To a Creationist, the poisons, or hallucinogens, were devised by God and must have some purpose, although it is difficult to know what that is. There are no references to fungi in the King James’ Bible, so this part of Creation is something made for a purpose by a Supreme Intelligence and we must just accept that. As Philip Henry Gosse, the avid Creationist, wrote, “...the praise of the all-glorious God lies latent in all his creatures, whether man educe it or not.” 4 To an Evolutionist, the likely explanation is that the chemical compounds resulted from changes in metabolic processes and the toxins were a by-product of these changes. While they may have some deterrent effect on grazing animals, the lethal, or hallucinogenic, effects on humans are coincidental.
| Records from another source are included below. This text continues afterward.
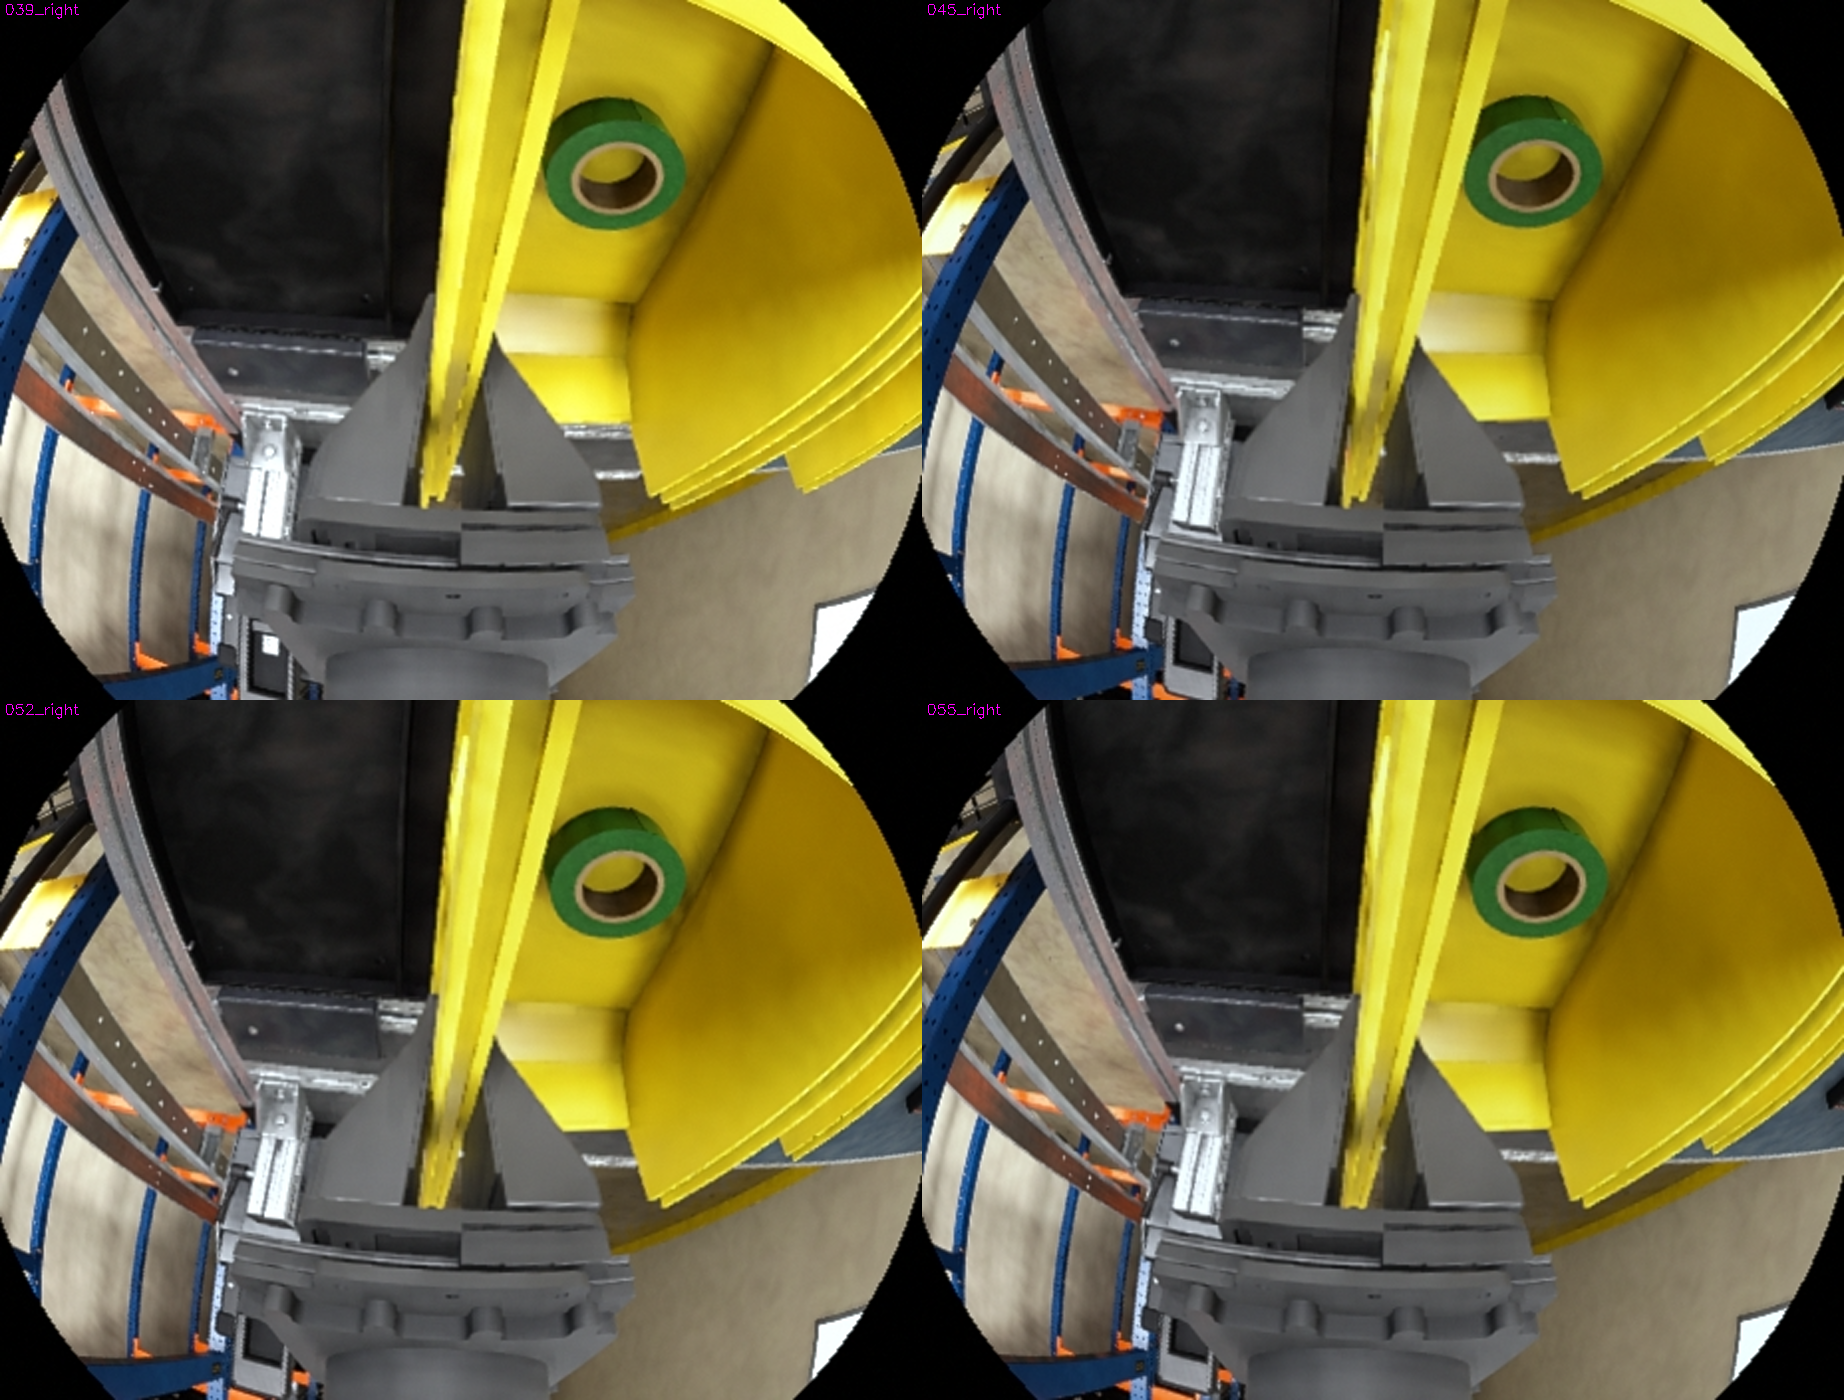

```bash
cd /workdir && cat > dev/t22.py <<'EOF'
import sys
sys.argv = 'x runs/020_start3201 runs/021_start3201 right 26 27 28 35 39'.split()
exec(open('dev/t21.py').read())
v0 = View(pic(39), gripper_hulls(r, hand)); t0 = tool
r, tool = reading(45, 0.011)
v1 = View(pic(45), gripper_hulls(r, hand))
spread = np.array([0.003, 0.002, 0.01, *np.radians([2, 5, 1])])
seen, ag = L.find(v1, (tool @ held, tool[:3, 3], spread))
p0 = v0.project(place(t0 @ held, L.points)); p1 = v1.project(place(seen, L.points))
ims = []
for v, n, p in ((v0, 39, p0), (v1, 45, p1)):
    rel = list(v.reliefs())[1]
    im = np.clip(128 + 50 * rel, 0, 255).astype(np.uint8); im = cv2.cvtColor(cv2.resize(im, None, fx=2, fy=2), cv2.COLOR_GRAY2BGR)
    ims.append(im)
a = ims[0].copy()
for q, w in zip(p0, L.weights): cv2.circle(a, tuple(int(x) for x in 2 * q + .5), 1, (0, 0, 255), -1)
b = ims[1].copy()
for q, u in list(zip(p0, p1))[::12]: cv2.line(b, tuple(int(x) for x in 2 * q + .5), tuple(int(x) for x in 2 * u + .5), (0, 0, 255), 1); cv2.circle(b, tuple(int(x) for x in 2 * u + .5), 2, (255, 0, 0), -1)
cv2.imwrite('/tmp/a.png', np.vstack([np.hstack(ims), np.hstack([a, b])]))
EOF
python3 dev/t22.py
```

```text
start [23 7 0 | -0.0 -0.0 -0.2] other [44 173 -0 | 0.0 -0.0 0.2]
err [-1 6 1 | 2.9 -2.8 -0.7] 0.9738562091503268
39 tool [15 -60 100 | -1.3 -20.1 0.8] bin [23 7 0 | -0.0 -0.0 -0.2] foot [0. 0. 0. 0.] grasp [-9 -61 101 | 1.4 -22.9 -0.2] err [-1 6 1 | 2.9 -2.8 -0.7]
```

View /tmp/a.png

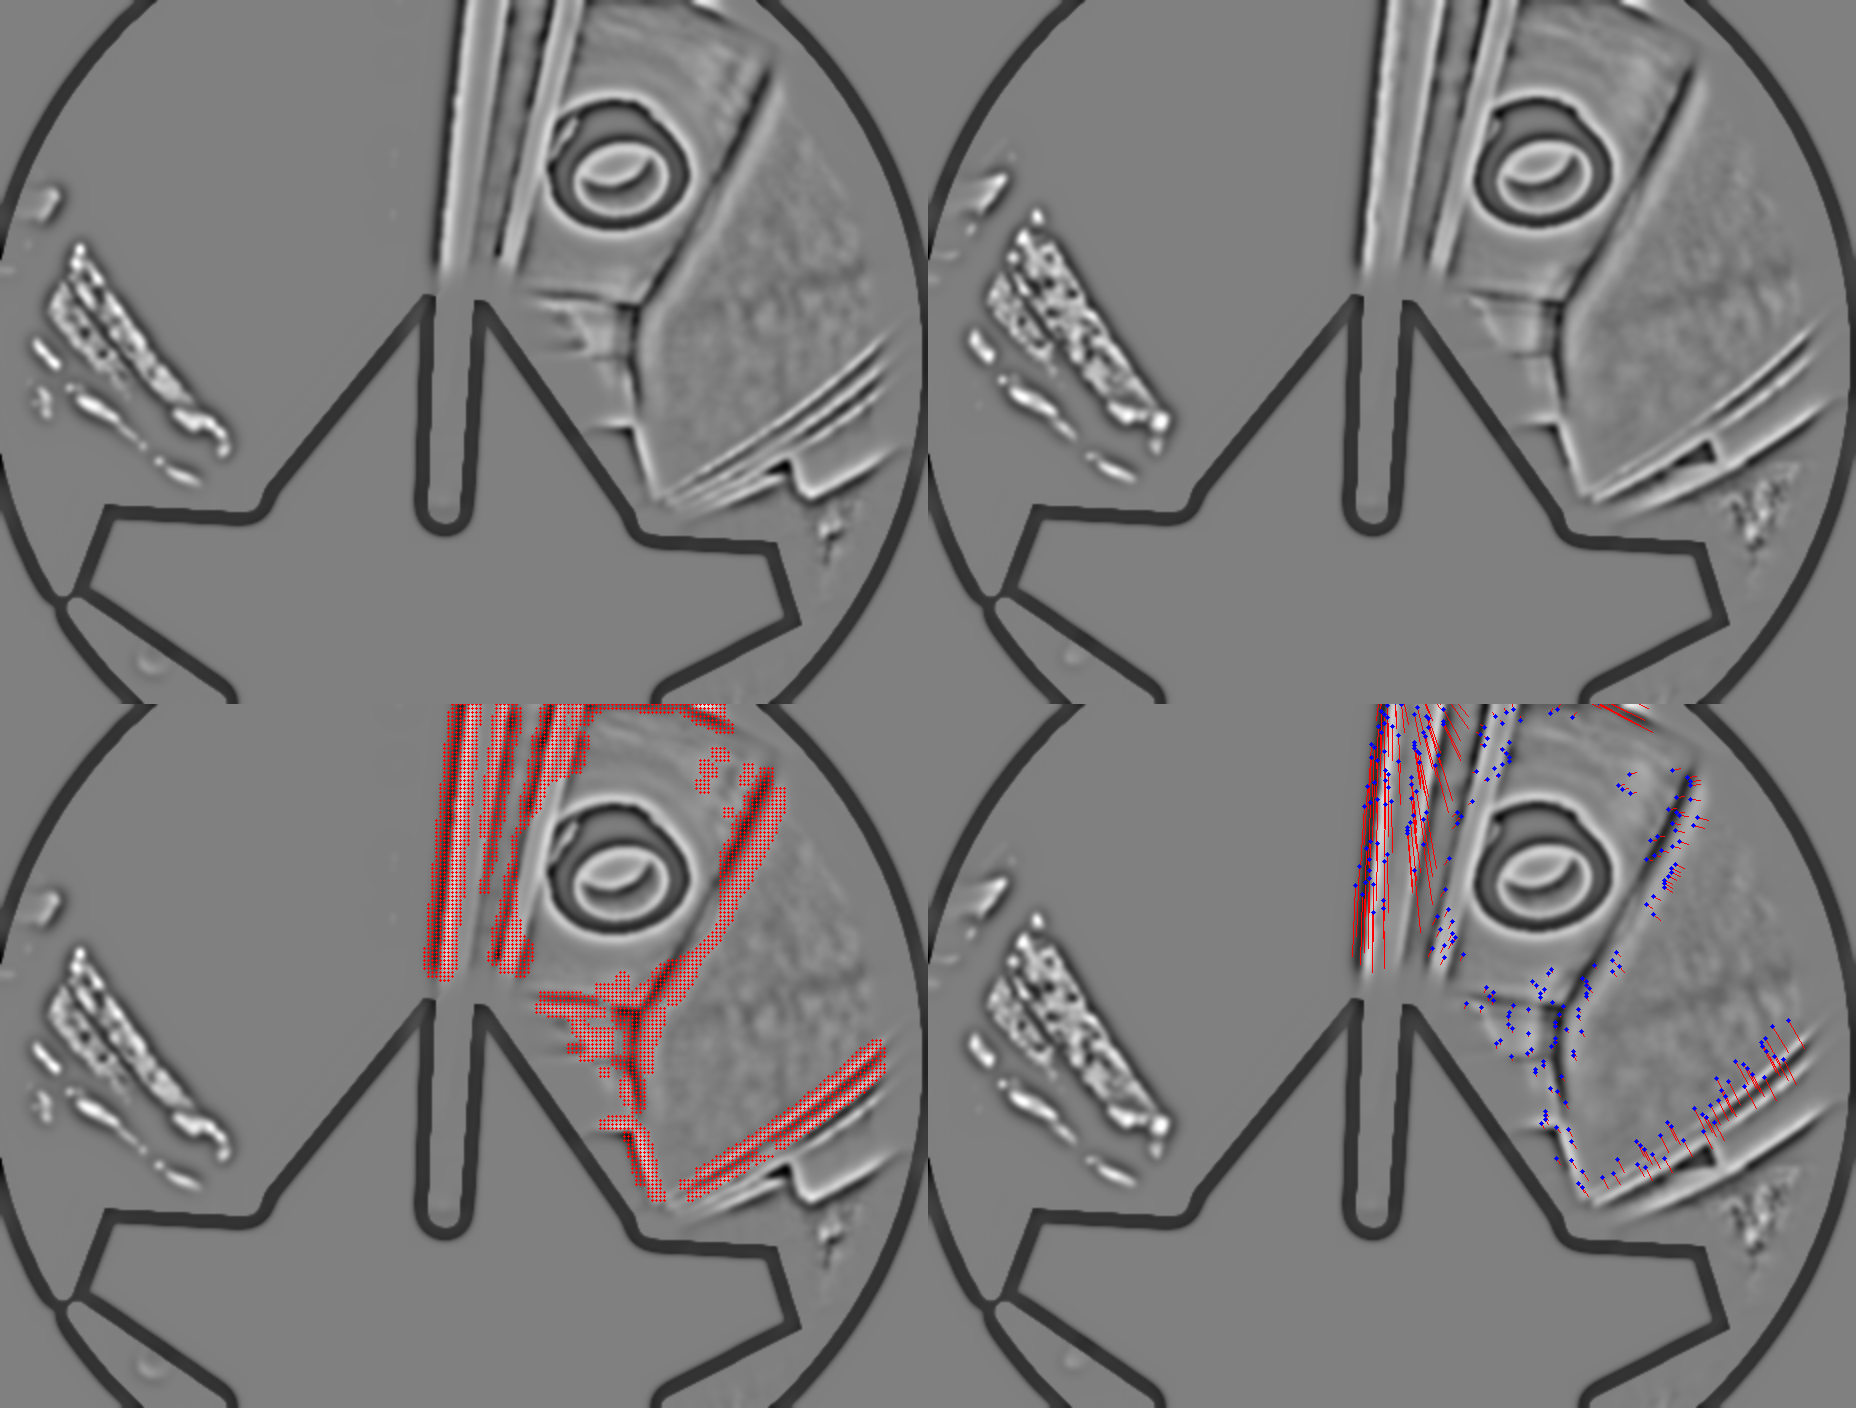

Whether mushrooms are considered valuable, or threatening, is affected by cultural attitudes and these vary in different parts of the World. Have you noticed how many mushrooms growing alongside paths are kicked over in countries where mushroom collecting is not popular? Is that because the kicker feels that the mushrooms are a threat, or is it just fun to destroy them? If mushrooms are considered threatening, their reputation was not enhanced by the images of the mushroom clouds resulting from explosions of nuclear bombs. Certainly, those who lived through the 1950s and 1960s are only too familiar with the hideous threat provided by those images. Yet, whatever our views, we must recognise that fungi of all sorts are essential in breaking down plant and animal material and transforming it into usable energy. We must also remember that the fruiting bodies are only part of the whole. And that raises another question for Evolutionists. How did the fruiting body develop from a mass of hyphae?

1 Stefan Buczacki (1992) Mushrooms and Toadstools of Britain and Europe.London, HarperCollins.
4 Philip Henry Gosse (1865) A Year at the Shore. London, Alexander Strahan.